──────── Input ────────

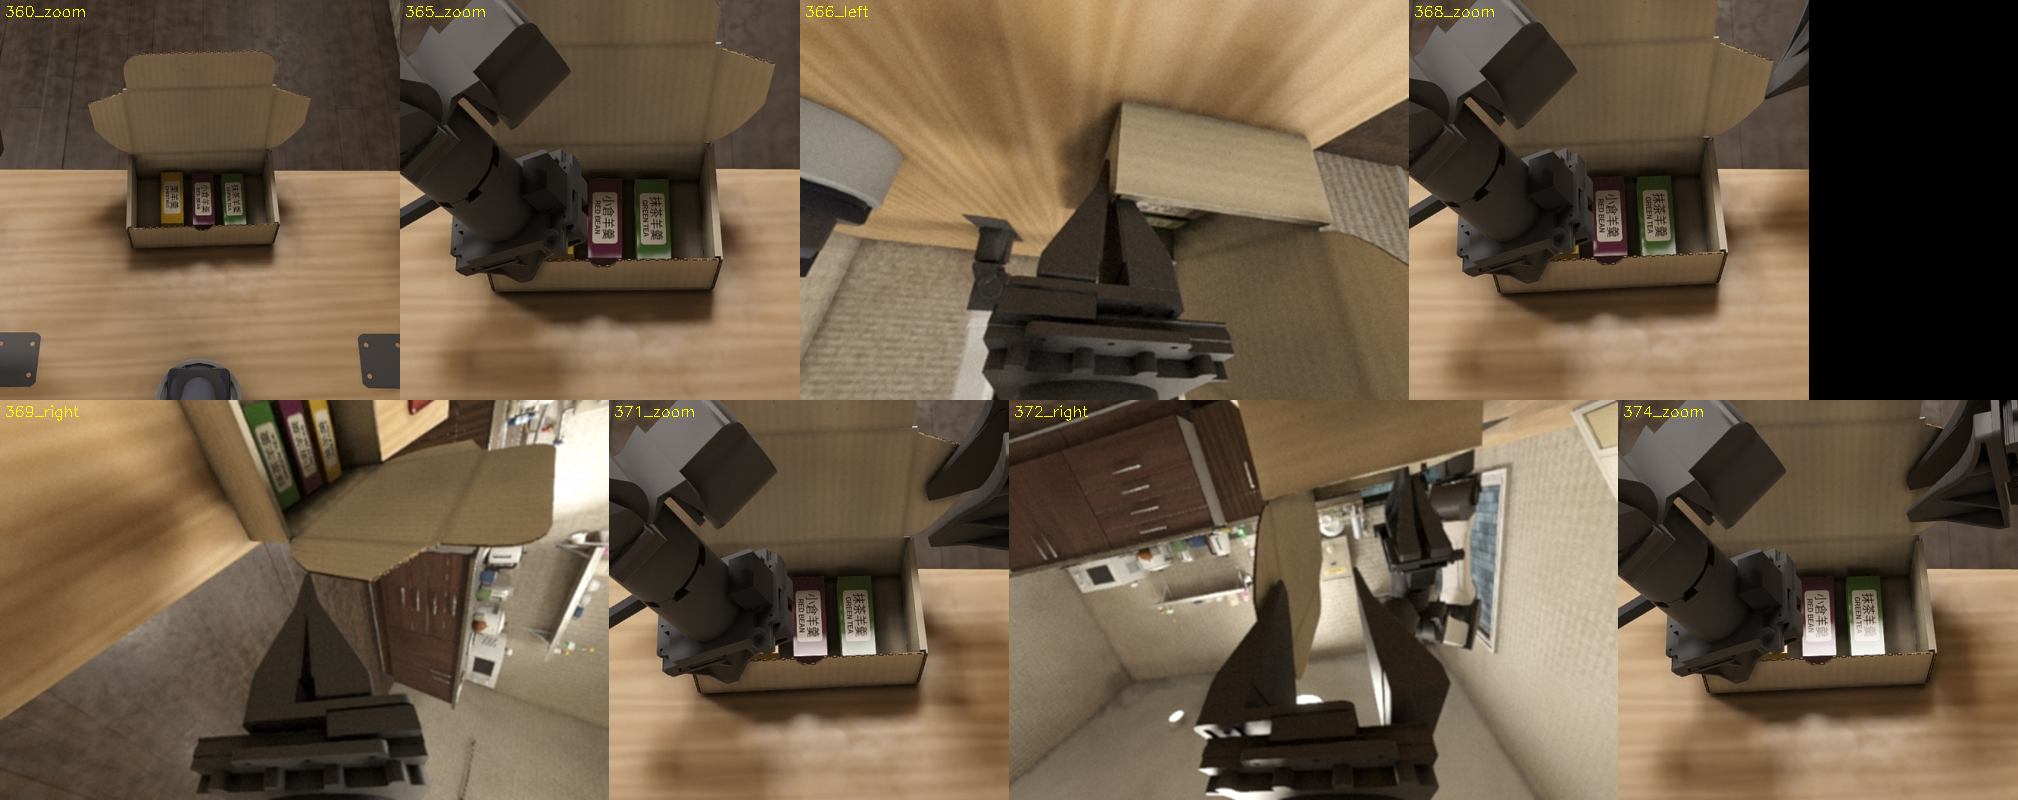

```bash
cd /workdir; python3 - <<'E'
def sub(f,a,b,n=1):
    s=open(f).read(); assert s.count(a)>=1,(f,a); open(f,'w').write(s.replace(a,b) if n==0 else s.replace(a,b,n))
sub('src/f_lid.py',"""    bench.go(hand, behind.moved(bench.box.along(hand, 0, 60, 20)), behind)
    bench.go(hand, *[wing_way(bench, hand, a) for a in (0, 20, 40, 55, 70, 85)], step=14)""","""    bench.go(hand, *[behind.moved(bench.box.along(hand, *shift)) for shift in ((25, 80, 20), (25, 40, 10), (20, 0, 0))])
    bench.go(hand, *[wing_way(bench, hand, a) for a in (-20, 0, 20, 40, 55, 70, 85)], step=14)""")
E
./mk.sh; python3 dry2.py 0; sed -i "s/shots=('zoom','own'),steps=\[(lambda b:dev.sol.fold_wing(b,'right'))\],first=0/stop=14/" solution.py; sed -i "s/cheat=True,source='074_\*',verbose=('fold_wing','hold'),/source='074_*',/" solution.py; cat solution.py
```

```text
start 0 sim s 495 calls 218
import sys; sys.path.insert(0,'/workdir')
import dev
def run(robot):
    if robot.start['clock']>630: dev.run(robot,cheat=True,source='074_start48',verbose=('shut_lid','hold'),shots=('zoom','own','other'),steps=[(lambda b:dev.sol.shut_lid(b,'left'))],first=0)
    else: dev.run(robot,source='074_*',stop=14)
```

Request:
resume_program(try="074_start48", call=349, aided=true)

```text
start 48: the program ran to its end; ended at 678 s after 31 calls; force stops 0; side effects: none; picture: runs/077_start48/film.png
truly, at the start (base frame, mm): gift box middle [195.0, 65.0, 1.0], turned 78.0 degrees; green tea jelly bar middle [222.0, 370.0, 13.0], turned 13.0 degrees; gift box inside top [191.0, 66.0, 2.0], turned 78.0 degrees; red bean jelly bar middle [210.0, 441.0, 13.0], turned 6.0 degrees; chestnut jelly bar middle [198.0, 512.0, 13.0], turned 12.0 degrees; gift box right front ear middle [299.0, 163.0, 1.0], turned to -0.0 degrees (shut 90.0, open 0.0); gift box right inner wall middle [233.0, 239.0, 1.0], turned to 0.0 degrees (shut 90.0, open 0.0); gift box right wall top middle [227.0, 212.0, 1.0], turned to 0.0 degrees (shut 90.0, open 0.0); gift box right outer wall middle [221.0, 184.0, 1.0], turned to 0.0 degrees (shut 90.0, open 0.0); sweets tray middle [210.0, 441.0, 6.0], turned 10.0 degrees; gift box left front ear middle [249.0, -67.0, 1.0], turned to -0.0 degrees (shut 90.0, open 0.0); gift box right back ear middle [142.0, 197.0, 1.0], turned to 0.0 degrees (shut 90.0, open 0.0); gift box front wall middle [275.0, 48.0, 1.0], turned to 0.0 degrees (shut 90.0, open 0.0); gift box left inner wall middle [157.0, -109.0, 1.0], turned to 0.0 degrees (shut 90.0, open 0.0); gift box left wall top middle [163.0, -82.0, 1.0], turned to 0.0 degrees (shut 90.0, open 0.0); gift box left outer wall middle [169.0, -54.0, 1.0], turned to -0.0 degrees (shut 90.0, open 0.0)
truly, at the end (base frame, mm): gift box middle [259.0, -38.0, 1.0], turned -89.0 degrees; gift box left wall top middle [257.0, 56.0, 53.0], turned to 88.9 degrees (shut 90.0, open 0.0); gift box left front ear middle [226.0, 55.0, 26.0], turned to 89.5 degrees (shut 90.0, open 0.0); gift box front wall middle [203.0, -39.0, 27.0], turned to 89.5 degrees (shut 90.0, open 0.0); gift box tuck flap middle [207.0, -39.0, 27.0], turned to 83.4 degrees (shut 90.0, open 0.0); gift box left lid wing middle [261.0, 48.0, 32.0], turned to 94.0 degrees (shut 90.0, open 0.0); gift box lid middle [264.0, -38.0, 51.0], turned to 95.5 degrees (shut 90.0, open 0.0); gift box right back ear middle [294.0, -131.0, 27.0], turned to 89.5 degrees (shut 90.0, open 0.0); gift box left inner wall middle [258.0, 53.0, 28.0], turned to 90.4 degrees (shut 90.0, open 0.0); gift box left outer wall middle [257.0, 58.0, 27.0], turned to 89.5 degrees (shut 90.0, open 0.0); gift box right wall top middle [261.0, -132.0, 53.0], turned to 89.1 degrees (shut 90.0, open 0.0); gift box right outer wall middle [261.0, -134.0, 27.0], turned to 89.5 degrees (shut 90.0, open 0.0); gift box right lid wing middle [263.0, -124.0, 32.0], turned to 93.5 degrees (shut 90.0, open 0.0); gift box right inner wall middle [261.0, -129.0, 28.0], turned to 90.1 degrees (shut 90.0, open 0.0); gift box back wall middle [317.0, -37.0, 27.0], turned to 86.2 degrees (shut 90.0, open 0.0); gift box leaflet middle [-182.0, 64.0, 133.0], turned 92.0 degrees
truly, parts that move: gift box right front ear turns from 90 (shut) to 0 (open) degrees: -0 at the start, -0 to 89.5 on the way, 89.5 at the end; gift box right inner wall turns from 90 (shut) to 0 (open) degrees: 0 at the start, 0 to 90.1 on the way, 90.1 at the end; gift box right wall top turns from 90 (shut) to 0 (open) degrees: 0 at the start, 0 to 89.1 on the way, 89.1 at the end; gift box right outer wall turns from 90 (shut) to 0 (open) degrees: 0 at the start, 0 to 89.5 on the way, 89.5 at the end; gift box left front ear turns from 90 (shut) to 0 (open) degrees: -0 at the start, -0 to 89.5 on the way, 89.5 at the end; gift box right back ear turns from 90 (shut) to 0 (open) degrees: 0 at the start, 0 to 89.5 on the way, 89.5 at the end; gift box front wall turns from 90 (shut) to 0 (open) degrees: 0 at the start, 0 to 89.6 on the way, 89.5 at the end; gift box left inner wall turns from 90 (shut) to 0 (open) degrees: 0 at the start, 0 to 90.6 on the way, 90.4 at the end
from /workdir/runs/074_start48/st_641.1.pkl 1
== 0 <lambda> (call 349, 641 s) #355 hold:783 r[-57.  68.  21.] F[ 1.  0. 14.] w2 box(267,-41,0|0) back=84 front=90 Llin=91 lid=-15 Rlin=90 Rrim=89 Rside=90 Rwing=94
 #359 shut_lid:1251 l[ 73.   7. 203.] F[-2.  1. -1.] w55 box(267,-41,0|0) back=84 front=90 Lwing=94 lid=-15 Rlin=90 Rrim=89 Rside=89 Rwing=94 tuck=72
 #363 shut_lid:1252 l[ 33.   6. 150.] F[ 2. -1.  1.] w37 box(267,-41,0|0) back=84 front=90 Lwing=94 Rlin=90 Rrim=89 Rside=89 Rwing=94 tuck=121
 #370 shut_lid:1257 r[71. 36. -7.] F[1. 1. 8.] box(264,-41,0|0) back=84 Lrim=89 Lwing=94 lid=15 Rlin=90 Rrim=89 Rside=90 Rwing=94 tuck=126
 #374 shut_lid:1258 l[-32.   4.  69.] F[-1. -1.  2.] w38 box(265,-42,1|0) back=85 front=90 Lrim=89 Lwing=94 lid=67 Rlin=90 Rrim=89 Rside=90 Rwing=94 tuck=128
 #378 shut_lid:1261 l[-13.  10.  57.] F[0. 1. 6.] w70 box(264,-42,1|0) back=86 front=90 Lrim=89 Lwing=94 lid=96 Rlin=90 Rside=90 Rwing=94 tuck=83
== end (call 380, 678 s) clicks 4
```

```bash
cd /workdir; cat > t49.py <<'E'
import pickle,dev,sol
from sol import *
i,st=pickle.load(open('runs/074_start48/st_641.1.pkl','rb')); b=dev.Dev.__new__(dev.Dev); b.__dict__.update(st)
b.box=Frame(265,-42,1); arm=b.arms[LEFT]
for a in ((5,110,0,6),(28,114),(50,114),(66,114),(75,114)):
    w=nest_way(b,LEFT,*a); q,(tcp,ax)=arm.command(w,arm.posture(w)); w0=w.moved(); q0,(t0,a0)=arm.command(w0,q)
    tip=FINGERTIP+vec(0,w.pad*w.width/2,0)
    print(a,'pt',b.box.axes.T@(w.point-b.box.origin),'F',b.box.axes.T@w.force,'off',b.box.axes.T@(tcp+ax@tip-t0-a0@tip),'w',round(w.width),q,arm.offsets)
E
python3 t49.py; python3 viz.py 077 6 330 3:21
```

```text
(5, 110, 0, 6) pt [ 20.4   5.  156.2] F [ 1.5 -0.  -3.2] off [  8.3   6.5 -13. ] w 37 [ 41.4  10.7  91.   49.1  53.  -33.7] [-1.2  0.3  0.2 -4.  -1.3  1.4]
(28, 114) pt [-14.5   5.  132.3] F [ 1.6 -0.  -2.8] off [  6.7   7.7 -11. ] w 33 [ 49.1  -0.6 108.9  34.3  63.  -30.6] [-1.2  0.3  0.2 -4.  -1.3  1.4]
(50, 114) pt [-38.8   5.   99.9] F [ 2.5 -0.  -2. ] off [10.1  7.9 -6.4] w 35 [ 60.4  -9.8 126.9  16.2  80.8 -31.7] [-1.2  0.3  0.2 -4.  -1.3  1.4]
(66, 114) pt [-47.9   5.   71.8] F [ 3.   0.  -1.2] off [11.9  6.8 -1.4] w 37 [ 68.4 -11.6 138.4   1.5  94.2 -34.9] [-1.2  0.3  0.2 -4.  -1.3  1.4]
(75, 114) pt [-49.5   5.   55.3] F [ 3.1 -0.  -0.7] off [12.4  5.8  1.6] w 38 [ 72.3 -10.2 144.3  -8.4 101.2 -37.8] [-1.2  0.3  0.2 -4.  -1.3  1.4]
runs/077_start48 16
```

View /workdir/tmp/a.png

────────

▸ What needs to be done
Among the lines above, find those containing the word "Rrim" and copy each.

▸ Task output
== 0 <lambda> (call 349, 641 s) #355 hold:783 r[-57.  68.  21.] F[ 1.  0. 14.] w2 box(267,-41,0|0) back=84 front=90 Llin=91 lid=-15 Rlin=90 Rrim=89 Rside=90 Rwing=94
 #359 shut_lid:1251 l[ 73.   7. 203.] F[-2.  1. -1.] w55 box(267,-41,0|0) back=84 front=90 Lwing=94 lid=-15 Rlin=90 Rrim=89 Rside=89 Rwing=94 tuck=72
 #363 shut_lid:1252 l[ 33.   6. 150.] F[ 2. -1.  1.] w37 box(267,-41,0|0) back=84 front=90 Lwing=94 Rlin=90 Rrim=89 Rside=89 Rwing=94 tuck=121
 #370 shut_lid:1257 r[71. 36. -7.] F[1. 1. 8.] box(264,-41,0|0) back=84 Lrim=89 Lwing=94 lid=15 Rlin=90 Rrim=89 Rside=90 Rwing=94 tuck=126
 #374 shut_lid:1258 l[-32.   4.  69.] F[-1. -1.  2.] w38 box(265,-42,1|0) back=85 front=90 Lrim=89 Lwing=94 lid=67 Rlin=90 Rrim=89 Rside=90 Rwing=94 tuck=128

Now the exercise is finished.